NioBay Announces Closing of the First Tranche of a Private Placement

NOT FOR DISTRIBUTION TO UNITED STATES NEWSWIRE SERVICES OR FOR DISSEMINATION IN THE UNITED STATES

MONTRÉAL, April 30, 2024 (GLOBE NEWSWIRE) — NioBay Metals Inc. (“NioBay” or the “Company”) (TSX-V: NBY) (OTCQB: NBYCF) is pleased to announce the closing of the first tranche of a private placement (the “Offering”). Under the Offering, the Company raised proceeds of $312,005 from the sale of 4,457,215 Quebec-eligible flow-through units of the Company (each, a “Québec FT Unit”) at a price of $0.07 per Quebec FT Unit.

Each Québec FT Unit consists of one common share of the Company issued as a “flow-through share” within the meaning of the Income Tax Act (Canada) and the Taxation Act (Québec) and one half of one common share purchase warrant (each whole warrant, a “Warrant”). Each whole Warrant entitles the holder to purchase one Common Share at a price of $0.12 at any time on or before April 30, 2026.

The Company paid $18,000 in cash and issued 257,143 warrants (“Finder’s Warrants”) to a finder in connection with the closing of the Offering. Each Finder’s Warrant will entitle the holder to purchase one common share at a price of $0.07 for a period of 24 months following closing date.

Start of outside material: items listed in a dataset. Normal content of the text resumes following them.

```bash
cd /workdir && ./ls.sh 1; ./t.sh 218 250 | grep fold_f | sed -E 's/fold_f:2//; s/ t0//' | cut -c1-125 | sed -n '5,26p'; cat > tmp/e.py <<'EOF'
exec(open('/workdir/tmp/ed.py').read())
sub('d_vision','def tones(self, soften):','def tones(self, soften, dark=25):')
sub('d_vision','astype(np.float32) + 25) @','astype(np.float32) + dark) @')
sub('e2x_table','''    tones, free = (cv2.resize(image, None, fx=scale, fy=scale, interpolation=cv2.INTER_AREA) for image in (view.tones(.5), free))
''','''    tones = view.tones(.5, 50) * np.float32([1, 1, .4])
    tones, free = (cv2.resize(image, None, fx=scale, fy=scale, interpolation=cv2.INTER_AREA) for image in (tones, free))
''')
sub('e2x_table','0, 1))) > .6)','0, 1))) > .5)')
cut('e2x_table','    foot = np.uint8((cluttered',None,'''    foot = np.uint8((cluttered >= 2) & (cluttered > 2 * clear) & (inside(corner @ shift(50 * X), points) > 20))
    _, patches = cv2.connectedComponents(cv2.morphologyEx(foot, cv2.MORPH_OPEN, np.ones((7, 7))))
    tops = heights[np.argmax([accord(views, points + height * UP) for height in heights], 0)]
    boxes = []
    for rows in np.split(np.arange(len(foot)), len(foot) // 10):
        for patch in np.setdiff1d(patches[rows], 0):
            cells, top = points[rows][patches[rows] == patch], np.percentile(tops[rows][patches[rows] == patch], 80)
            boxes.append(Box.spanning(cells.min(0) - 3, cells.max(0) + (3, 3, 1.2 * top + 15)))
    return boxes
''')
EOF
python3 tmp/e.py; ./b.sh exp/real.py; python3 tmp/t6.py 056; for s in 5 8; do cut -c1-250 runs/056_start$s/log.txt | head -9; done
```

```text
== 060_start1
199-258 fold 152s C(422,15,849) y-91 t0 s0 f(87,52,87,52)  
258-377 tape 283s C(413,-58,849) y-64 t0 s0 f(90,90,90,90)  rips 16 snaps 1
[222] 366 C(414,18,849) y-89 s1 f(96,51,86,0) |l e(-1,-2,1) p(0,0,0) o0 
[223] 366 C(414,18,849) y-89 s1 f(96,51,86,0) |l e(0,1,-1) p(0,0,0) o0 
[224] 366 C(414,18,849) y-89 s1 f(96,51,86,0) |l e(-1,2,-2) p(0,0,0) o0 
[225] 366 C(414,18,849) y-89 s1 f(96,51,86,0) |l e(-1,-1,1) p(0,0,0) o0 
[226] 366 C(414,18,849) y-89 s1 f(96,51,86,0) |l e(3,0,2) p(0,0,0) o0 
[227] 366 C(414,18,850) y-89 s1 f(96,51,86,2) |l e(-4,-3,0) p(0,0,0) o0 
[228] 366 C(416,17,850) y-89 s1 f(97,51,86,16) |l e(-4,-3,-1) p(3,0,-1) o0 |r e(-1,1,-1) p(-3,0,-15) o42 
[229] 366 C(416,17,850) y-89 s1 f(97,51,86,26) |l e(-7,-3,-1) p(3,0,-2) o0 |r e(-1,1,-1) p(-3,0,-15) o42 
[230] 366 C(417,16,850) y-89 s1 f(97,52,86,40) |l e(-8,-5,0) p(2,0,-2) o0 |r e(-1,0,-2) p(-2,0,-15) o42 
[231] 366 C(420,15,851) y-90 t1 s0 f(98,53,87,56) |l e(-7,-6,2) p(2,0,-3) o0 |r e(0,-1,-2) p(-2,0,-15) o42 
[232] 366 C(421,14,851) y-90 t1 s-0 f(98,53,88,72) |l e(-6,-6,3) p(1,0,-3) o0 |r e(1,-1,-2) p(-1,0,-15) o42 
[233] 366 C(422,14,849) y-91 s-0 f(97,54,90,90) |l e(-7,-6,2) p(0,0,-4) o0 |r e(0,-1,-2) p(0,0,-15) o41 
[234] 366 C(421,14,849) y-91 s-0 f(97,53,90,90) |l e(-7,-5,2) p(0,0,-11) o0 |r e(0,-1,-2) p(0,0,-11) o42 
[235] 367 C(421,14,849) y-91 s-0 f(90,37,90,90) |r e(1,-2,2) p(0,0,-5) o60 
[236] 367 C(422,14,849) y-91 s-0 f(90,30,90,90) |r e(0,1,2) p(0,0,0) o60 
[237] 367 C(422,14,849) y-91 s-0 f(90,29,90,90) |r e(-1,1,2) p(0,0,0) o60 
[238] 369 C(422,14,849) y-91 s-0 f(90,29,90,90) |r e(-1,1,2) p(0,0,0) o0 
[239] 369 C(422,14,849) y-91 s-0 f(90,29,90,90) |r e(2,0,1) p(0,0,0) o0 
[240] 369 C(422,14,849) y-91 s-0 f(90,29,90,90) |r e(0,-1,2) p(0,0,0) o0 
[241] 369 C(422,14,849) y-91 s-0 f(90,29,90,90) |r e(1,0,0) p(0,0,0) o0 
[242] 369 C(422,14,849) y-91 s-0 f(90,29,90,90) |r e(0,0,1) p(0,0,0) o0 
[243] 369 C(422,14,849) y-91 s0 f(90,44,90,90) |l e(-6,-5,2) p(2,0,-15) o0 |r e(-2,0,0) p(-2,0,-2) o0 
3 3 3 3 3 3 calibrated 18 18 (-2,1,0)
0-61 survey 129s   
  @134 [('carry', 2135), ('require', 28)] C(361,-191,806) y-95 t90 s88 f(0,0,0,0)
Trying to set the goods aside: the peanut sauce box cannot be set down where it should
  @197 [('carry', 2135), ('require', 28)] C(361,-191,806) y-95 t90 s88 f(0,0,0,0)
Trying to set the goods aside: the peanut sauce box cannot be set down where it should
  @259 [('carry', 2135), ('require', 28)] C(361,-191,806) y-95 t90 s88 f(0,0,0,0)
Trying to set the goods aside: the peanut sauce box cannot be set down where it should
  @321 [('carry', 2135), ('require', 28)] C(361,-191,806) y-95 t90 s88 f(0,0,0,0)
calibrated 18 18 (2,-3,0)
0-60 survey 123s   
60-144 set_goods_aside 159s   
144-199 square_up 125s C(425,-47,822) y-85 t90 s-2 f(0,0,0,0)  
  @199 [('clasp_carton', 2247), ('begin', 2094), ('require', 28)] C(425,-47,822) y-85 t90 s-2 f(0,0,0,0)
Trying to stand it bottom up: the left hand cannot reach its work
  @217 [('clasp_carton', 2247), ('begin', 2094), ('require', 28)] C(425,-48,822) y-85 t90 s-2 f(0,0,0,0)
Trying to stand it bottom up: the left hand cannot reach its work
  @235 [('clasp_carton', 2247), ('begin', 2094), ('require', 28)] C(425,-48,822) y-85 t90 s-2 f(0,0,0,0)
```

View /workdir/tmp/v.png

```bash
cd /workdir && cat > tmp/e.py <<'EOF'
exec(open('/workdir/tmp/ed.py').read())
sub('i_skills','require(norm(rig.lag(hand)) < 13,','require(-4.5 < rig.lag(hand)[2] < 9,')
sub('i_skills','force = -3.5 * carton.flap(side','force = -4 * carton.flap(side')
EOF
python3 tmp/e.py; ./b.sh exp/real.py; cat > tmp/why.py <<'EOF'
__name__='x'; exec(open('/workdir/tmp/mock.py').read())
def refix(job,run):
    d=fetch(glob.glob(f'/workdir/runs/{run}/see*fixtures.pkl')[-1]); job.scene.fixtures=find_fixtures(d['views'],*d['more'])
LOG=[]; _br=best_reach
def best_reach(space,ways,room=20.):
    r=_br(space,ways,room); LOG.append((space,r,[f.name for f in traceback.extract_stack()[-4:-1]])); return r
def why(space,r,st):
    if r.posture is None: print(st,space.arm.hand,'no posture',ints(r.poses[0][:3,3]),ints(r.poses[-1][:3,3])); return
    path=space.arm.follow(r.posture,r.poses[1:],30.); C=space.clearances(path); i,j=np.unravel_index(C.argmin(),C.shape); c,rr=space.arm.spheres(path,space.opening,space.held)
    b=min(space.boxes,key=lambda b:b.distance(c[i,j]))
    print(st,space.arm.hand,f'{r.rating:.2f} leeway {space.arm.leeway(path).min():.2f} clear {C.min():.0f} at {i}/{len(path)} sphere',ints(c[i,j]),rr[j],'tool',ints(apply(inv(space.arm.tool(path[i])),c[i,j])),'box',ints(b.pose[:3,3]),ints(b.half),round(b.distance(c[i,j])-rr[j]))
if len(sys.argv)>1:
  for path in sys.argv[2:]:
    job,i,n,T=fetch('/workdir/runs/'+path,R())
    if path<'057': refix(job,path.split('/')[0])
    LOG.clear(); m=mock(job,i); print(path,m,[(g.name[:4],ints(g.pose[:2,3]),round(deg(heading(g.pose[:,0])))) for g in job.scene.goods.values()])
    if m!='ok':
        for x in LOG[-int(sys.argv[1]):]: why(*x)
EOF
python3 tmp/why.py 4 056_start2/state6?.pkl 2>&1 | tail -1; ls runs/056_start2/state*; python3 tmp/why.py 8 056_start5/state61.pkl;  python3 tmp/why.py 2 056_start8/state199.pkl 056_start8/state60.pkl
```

Jean-Sébastien David, President & CEO commented: “I would like to thank our supporters for allowing us to carry out exploration work with this offering. We purposely kept this financing small to minimize dilution to our shareholders, while continuing exploration in Québec.

All securities issued pursuant to the Offering are subject to a hold period under applicable securities laws, which will expire on August 31, 2024.

The Company will use the proceeds from the Offering for exploration of critical minerals on the Foothills property located in Québec.

The Offering remains subject to the final approval of the TSX Venture Exchange.

The securities described herein have not been, and will not be, registered under the United States Securities Act, or any state securities laws, and accordingly may not be offered or sold within the United States except in compliance with the registration requirements of the U.S. Securities Act and applicable state securities requirements or pursuant to exemptions therefrom. This press release does not constitute an offer to sell or a solicitation to buy any securities in any jurisdiction.

About NioBay Metals Inc.

NioBay aims to become a leader in the development of mine(s) with low carbon consumption and responsible water and wildlife management practices while prioritizing the environment, social responsibility, good governance, and the inclusion of all stakeholders. Our top priority, which is critical to our success, is the consent and full participation of the Indigenous communities in whose territories and/or on ancestral lands we operate.

In addition to others properties, NioBay holds a 100% interest in the James Bay Niobium Project located 45 km south of Moosonee, in the Moose Cree Traditional Territory of the James Bay Lowlands in Ontario. NioBay also holds a 72.5% interest in the Crevier Niobium and Tantalum project located in Québec and on the Nitassinan territory of the Pekuakamiulnuatsh First Nation. The Company has also the option to acquire a 80% interest in the Foothills project, a titanium-phosphate project located near the former St-Urbain mine site in Quebec.

About Niobium

Niobium is a naturally occurring element. It is a metal that is ductile, malleable and highly resistant to corrosion. Because it enhances properties and functionalities, niobium is used in a wide range of materials and applications in the Mobility, Structural and Energy sectors. Niobium transforms materials. When added to materials like steel, glass and aluminum castings, niobium makes them more efficient and lowers environmental impacts, while also delivering other benefits such as better performance, improved safety and increased value.

Cautionary Statement

Certain statements contained in this press release constitute forward-looking information under the provisions of Canadian securities laws including statements about the Company’s plans. Such statements are necessarily based upon a number of beliefs, assumptions, and opinions of management on the date the statements are made and are subject to numerous risks and uncertainties that could cause actual results and future events to differ materially from those anticipated or projected. The Company undertakes no obligation to update these forward-looking statements in the event that management’s beliefs, estimates or opinions, or other factors should change, except as required by law. 

Neither the TSX Venture Exchange nor its Regulation Services Provider (as that term is defined in the policies of the TSX Venture Exchange) accept responsibility for the adequacy or accuracy of this release.